While the western journalists, public and politicians are convinced, that international intervention is necessary, the Syrians don't share this view. Whatever grievances the Syrian people have with their dictatorial government, the majority of Syrians is still backing the Assad-regime. Even more don't want any foreign intervention.

Arabs want Syria's President Assad to go - opinion poll

Although the majority of Arabs believe Syria’s President Basher al-Assad should resign in the wake of the regime’s brutal treatment of protesters, fewer Syrians are supportive of an immediate leadership change.
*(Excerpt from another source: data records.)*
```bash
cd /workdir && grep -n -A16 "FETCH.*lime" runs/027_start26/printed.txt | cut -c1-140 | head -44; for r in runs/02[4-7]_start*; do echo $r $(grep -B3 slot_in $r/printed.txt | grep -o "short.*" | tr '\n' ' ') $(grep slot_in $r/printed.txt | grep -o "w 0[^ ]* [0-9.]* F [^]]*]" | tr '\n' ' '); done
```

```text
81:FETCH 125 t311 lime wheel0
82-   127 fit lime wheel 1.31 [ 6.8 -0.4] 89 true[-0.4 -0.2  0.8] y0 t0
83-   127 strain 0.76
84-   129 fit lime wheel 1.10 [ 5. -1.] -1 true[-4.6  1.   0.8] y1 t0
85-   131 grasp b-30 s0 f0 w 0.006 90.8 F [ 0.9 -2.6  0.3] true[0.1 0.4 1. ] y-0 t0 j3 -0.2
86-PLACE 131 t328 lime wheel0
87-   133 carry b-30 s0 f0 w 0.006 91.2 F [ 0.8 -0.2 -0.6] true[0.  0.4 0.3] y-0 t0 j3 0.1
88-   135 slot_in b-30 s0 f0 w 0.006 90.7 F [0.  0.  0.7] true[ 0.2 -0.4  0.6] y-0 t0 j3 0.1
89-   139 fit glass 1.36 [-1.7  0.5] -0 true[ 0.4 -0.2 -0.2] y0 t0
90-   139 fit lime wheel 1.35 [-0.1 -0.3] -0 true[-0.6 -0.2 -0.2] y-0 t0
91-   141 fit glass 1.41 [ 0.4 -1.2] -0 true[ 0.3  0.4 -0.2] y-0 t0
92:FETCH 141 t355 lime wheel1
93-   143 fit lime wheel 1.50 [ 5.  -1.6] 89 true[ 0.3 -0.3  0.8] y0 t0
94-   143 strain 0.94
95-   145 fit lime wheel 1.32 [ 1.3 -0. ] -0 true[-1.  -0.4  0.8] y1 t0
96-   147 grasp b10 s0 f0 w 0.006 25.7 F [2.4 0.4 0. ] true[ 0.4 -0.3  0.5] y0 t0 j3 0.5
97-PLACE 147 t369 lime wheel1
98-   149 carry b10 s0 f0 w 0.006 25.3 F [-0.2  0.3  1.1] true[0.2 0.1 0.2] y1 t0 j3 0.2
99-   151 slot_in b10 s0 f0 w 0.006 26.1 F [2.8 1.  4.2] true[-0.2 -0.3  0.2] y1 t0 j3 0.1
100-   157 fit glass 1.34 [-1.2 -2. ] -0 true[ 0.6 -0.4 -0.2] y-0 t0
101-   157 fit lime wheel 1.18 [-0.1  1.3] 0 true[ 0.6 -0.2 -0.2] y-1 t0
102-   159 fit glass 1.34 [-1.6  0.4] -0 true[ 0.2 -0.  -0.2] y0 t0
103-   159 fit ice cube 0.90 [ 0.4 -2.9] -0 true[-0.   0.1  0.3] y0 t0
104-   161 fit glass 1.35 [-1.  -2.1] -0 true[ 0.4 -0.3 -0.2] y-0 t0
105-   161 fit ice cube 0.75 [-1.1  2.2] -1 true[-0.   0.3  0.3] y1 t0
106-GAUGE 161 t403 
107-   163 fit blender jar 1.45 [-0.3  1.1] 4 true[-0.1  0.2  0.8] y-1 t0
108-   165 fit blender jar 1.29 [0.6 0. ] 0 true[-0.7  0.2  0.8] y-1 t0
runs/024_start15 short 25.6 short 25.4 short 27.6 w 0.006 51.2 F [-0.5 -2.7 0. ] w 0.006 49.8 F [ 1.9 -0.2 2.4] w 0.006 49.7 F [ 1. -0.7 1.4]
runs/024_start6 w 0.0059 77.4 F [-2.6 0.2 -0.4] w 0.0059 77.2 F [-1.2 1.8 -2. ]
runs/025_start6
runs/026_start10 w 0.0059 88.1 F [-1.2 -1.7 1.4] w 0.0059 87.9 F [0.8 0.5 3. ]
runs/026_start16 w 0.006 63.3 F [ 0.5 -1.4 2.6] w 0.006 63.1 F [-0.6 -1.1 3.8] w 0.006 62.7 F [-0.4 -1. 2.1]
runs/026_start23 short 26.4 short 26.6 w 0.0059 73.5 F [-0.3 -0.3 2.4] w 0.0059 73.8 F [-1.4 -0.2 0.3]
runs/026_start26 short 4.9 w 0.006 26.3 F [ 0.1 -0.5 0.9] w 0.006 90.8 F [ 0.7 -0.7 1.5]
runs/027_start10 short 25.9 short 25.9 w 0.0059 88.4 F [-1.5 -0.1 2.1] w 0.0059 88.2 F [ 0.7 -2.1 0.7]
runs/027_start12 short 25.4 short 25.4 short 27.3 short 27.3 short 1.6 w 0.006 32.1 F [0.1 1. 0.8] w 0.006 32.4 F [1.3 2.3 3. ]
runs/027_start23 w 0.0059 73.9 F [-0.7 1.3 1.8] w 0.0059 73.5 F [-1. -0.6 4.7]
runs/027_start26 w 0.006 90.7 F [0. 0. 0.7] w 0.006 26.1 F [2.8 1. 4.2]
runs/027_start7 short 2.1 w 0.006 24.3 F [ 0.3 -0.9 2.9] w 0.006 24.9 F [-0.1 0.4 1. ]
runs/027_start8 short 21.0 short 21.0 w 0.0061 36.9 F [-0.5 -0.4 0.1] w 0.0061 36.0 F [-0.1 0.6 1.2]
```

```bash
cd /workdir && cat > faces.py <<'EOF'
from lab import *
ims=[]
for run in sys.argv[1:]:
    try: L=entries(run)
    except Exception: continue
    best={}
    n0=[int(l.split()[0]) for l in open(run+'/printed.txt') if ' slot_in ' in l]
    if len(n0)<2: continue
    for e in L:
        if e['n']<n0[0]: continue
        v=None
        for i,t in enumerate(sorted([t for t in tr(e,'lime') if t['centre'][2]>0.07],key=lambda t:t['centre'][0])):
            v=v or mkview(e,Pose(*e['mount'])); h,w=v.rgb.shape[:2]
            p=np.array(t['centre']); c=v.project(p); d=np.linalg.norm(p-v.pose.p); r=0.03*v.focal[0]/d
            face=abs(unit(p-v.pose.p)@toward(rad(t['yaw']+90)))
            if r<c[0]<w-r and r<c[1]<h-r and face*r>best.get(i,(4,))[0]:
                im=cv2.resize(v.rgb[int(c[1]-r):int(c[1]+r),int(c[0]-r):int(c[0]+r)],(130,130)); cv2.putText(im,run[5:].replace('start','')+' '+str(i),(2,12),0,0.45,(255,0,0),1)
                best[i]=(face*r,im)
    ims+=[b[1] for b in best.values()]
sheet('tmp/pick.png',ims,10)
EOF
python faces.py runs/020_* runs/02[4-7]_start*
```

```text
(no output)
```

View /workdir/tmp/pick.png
According to the latest opinion poll commissioned by The Doha Debates, Syrians are more supportive of their president with 55% not wanting him to resign. One of the main reasons given by those wanting the president to stay in power was fear for the future of the country.

See also:

Most Syrians back President Assad, but you'd never know from western media

What Is Really Going On In Syria: Insider Update
by Boris Dolgov

In this article Boris Dolgov, a member of the Russian Academy of Sciences and the Institute of Oriental Studies in Moscow, reports on his recent trip to Syria. His field investigation is particularly valuable since most of the information about Syria in recent months has emanated from Beirut, Paris or London. Professor Dolgov confirms that, far from a contrived "Arab Spring" scenario, Syria is undeniably grappling with the threat of foreign occupation. He observes that while the offensive is inordinately violent, the population will not be intimidated. Aware of the disaster wrought by NATO "humanitarian" operations in Yugoslavia and Libya, the Syrians refuse to be drawn into a sectarian ambush. A process of reform and development is on track, but it will not be dictated from abroad. In Syria, one may object to the president, but not to national sovereignty.